Avevo ascoltato il disco dei Virginiana Miller e non mi era piaciuto. Suoni deludenti, melodie inefficaci, voce poco convincente. In realtà non avevo capito nulla. Perché questo disco andrebbe conservato nelle biblioteche. E’ accaduto in un istante. Ascoltando di nuovo, svogliatamente. Un piccolo dettaglio, un’emozione imprevista, la pelle d’oca. Improvvisamente sono esplosi i significati e “Fuochi fatui d’artificio” si è rivelato per quel che è: un piccolo capolavoro di cantautorato moderno. Uno di quei dischi che ti mette al riparo dalla realtà e te la racconta, spingendoti il fiato in gola e lasciandoti un timbro dolceamaro nella voce. Esempio magnifico di musica scritta come fosse un libro. Fiabe inafferrabili, frammenti di pensiero, fatti storici, invenzioni d’autore. Racconti che sigillano l’immaginazione nei sentimenti.

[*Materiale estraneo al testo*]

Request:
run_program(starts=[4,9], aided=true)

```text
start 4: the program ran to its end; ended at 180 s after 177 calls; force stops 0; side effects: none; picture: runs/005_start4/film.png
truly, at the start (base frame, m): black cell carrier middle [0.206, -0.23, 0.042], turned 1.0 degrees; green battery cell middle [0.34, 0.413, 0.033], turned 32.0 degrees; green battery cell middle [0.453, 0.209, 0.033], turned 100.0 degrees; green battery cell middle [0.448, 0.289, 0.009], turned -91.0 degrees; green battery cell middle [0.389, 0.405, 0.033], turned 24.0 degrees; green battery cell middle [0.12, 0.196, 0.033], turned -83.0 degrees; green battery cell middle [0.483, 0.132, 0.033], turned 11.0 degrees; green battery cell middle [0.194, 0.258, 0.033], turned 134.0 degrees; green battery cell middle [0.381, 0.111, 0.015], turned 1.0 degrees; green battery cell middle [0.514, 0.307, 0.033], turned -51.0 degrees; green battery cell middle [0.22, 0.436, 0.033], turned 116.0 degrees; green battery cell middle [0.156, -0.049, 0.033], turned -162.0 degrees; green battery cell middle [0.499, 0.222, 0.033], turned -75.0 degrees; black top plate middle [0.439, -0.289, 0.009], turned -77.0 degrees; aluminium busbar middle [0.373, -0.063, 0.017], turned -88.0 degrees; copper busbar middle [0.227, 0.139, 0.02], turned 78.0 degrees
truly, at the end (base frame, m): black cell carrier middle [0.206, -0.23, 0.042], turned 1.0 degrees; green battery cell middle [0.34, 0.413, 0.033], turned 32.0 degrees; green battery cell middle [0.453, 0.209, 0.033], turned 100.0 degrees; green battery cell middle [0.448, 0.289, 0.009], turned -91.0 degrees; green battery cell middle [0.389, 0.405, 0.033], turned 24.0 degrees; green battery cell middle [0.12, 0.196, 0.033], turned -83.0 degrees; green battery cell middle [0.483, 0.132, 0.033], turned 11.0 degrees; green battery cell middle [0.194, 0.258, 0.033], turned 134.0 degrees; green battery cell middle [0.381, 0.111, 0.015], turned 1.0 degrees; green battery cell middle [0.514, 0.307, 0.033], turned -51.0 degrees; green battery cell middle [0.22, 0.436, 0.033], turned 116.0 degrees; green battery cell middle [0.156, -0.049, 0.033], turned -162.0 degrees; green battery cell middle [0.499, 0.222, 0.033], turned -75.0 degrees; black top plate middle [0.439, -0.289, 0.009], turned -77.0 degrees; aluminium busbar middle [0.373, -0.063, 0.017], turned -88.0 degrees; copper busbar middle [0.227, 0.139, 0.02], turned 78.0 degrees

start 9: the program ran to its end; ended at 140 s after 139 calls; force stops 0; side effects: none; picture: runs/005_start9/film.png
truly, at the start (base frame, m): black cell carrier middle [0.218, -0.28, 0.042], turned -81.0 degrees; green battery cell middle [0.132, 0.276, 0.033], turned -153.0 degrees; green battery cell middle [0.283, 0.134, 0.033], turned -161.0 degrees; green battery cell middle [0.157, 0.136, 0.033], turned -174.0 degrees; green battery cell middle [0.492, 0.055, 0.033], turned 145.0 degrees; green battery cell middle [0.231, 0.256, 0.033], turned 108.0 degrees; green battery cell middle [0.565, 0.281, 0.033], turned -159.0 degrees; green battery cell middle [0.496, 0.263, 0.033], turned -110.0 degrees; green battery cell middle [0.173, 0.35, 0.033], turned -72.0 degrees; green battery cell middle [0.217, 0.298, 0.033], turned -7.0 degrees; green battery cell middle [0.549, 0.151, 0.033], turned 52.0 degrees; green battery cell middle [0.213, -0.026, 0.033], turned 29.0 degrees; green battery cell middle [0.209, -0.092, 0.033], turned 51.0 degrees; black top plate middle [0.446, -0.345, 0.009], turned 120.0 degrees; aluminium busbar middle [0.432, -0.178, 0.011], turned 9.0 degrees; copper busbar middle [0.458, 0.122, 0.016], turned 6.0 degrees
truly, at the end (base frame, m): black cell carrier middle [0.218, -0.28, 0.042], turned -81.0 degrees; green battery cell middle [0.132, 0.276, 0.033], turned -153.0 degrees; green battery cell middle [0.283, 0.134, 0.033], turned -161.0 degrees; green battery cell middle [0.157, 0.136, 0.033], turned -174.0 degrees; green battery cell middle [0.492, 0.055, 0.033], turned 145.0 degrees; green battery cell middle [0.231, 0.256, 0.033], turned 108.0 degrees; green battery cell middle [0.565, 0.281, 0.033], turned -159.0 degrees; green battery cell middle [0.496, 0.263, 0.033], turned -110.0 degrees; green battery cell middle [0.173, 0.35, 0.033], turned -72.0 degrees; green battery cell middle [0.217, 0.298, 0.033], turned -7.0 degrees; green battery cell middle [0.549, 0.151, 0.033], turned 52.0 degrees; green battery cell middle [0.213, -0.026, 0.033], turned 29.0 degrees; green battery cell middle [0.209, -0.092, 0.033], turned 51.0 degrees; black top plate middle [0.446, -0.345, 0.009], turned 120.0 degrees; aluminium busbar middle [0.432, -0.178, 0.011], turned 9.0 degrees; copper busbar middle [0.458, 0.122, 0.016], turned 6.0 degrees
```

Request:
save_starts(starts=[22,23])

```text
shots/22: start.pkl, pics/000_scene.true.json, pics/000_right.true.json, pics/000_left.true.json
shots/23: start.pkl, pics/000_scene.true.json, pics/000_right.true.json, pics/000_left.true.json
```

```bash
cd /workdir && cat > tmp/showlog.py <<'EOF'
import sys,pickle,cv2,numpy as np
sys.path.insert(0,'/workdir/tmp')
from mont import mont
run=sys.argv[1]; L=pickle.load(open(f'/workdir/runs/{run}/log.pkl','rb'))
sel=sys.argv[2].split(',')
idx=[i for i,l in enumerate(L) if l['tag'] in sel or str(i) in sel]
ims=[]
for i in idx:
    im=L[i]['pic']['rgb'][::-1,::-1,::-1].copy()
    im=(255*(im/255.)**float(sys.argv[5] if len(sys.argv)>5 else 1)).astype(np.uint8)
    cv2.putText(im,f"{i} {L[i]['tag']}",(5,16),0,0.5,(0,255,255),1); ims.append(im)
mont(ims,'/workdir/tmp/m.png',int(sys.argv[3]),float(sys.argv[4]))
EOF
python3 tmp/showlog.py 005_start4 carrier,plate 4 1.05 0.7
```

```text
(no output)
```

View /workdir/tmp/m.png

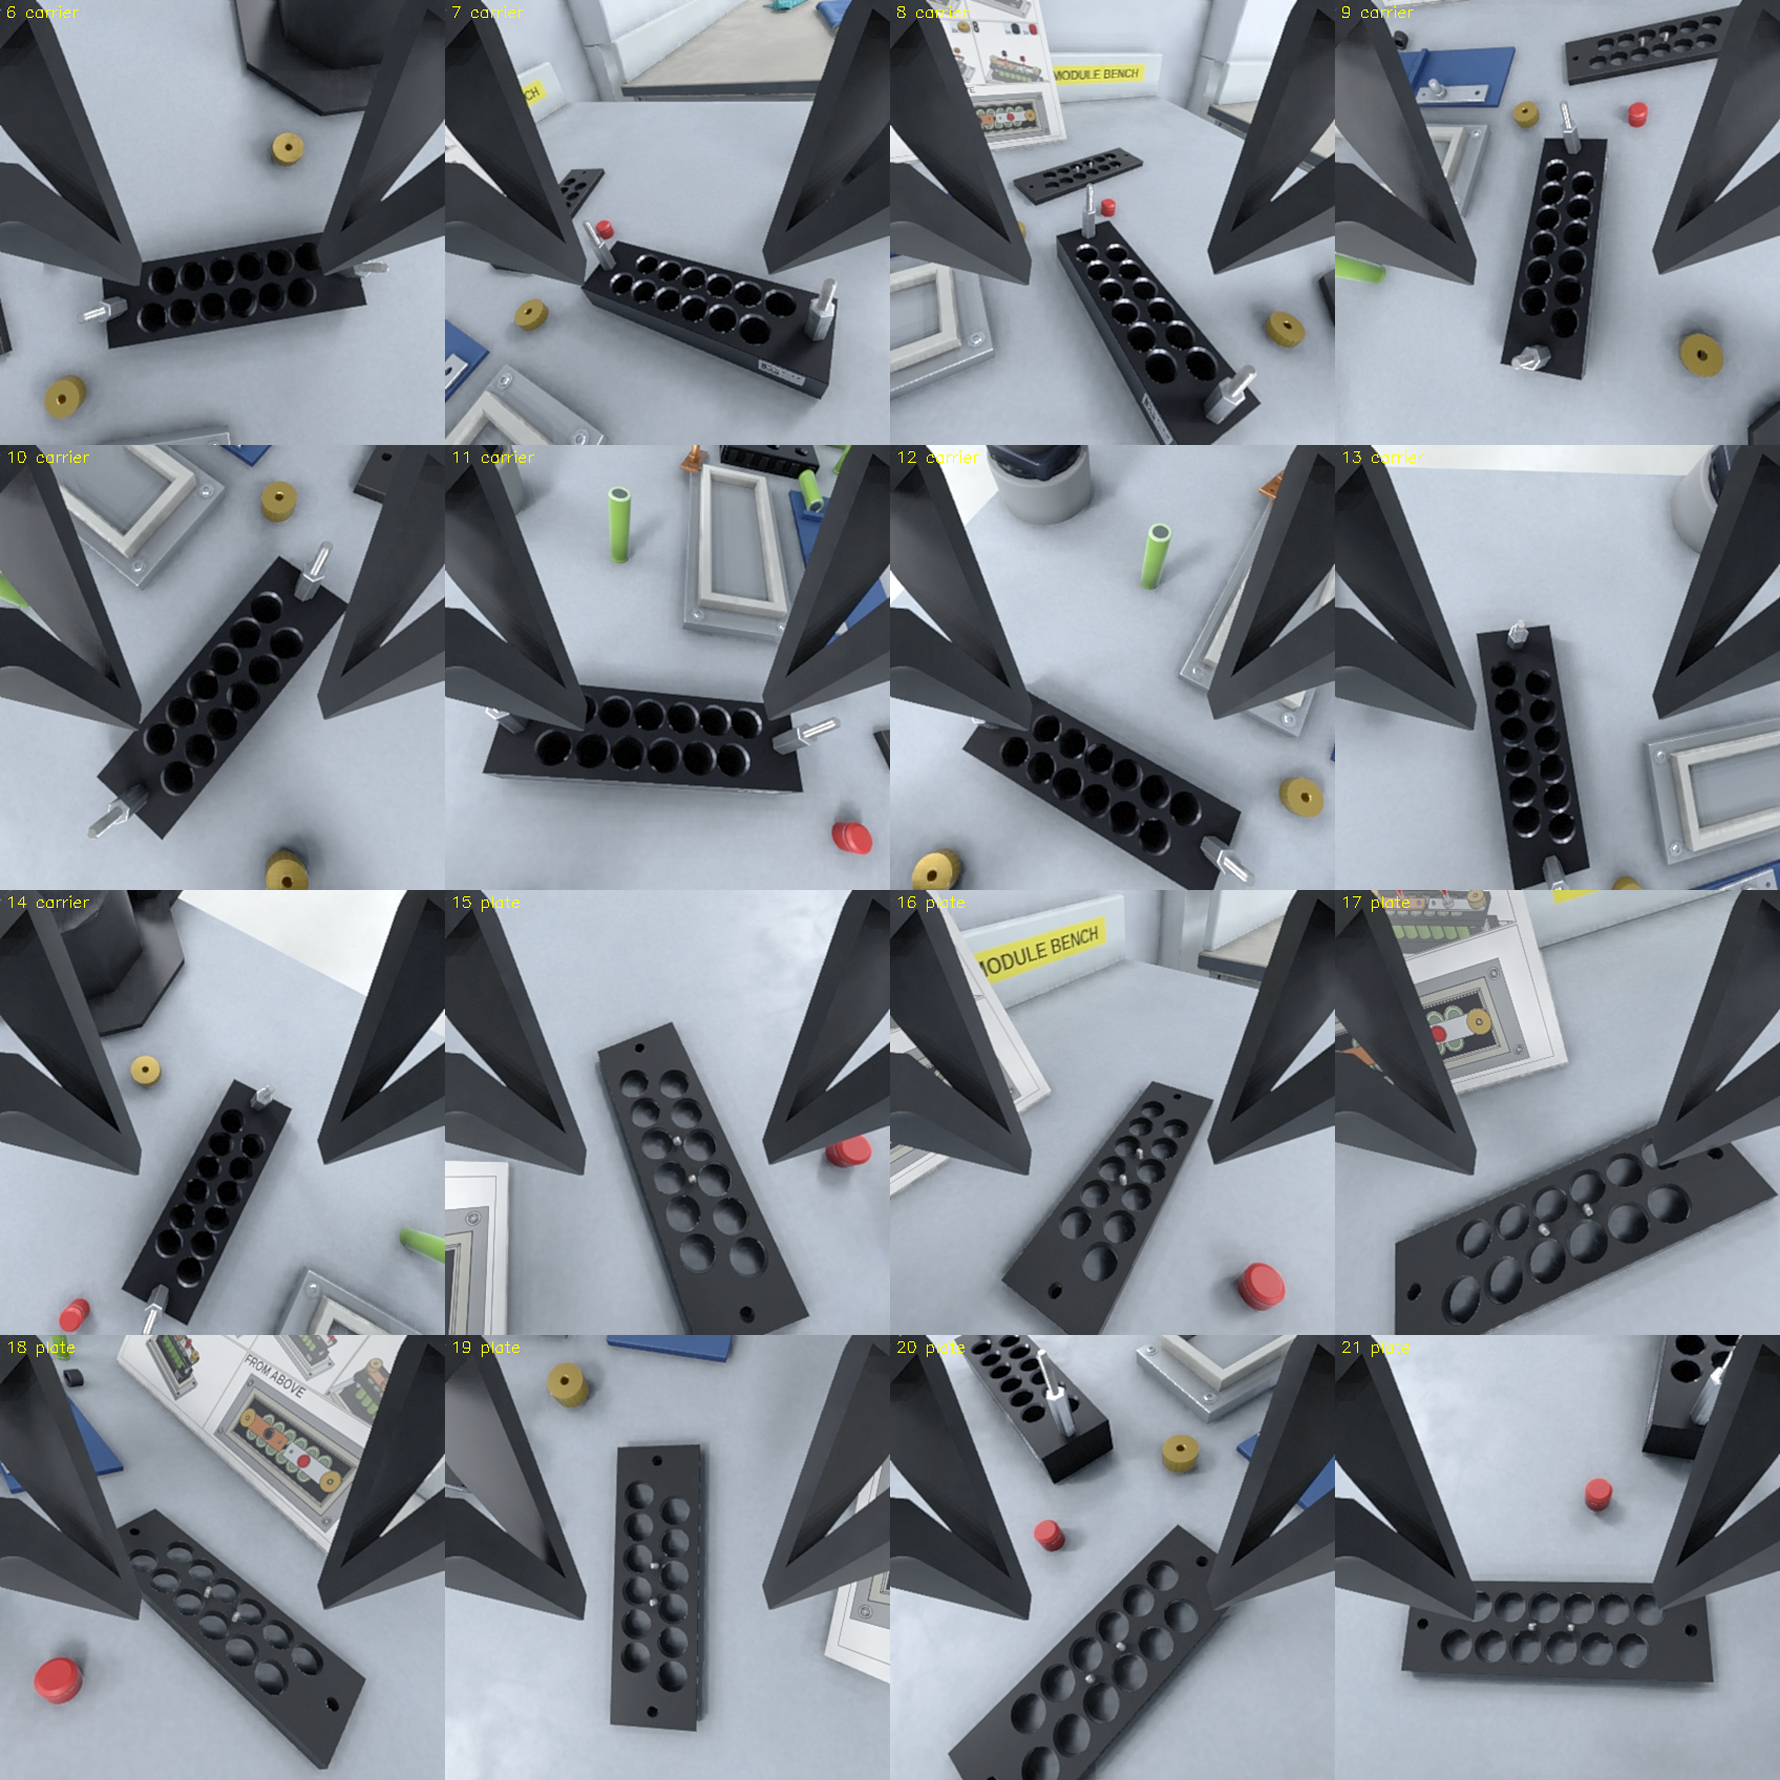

Canzoni che hanno proprio i Virginiana Miller come prima influenza, sorta di autoreferenzialità che nel loro caso significa stile e personalità. “La verità sul tennis” e “Gelaterie Sconsacrate” avevano certamente alcuni momenti di maggiore stupore, ma risultavano forse meno maturi e continui. Stavolta è una narrazione totale, concatenata, dal primo all’ultimo brano, quasi fosse un concept album. Ed è un peccato dovervelo raccontare con le mie parole, perché il modo migliore sarebbe farvi leggere tutti i testi. Eppure non è un disco per tutti, richiede una sensibilità particolare. Difficile interpretarlo a primo ascolto, si rivela col tempo. Dentro c’è Pasolini (“guai a chi lo tocca”), c’è Alessandro Magno che scopre il petrolio, ci sono sguardi al cielo (“tutte le stelle sono splendenti, eppure speri in quelle cadenti”). Ci sono Ladispoli, Ostia e Cerveteri. Si accende persino un vecchio Commodore64. E poi c’è “Uri Geller” che piega cucchiaini in uno dei testi più belli che abbia letto quest’anno. Ma questo disco non è solo Parola è anche Musica. E’ pop orchestrale e rock decadente. Anzi nessuno dei due, perché è soprattutto musica d’autore. Erudita e divertita. Ironica e poetica. Colta e profonda. Scritta con raro equilibrio tra suono e parola. Sviluppata sull’alternanza tra momenti scanzonati e lunghe onde malinconiche. Trame di tastiere, chitarre, archi, elettronica si sovrappongono alla voce di Simone Lenzi che forse non possiede il dono della grazia, ma che ormai trasporta significati con il pathos e l’autorevolezza di un grande cantautore.
“Fuochi fatui d’artificio” è il lavoro letterariamente più intenso del 2006. Se almeno una volta siete stati abbracciati ad una persona importante per sussurragli le parole lette su un libro, forse questo disco è il modo migliore per trovare qualcuno che stavolta le legga per voi.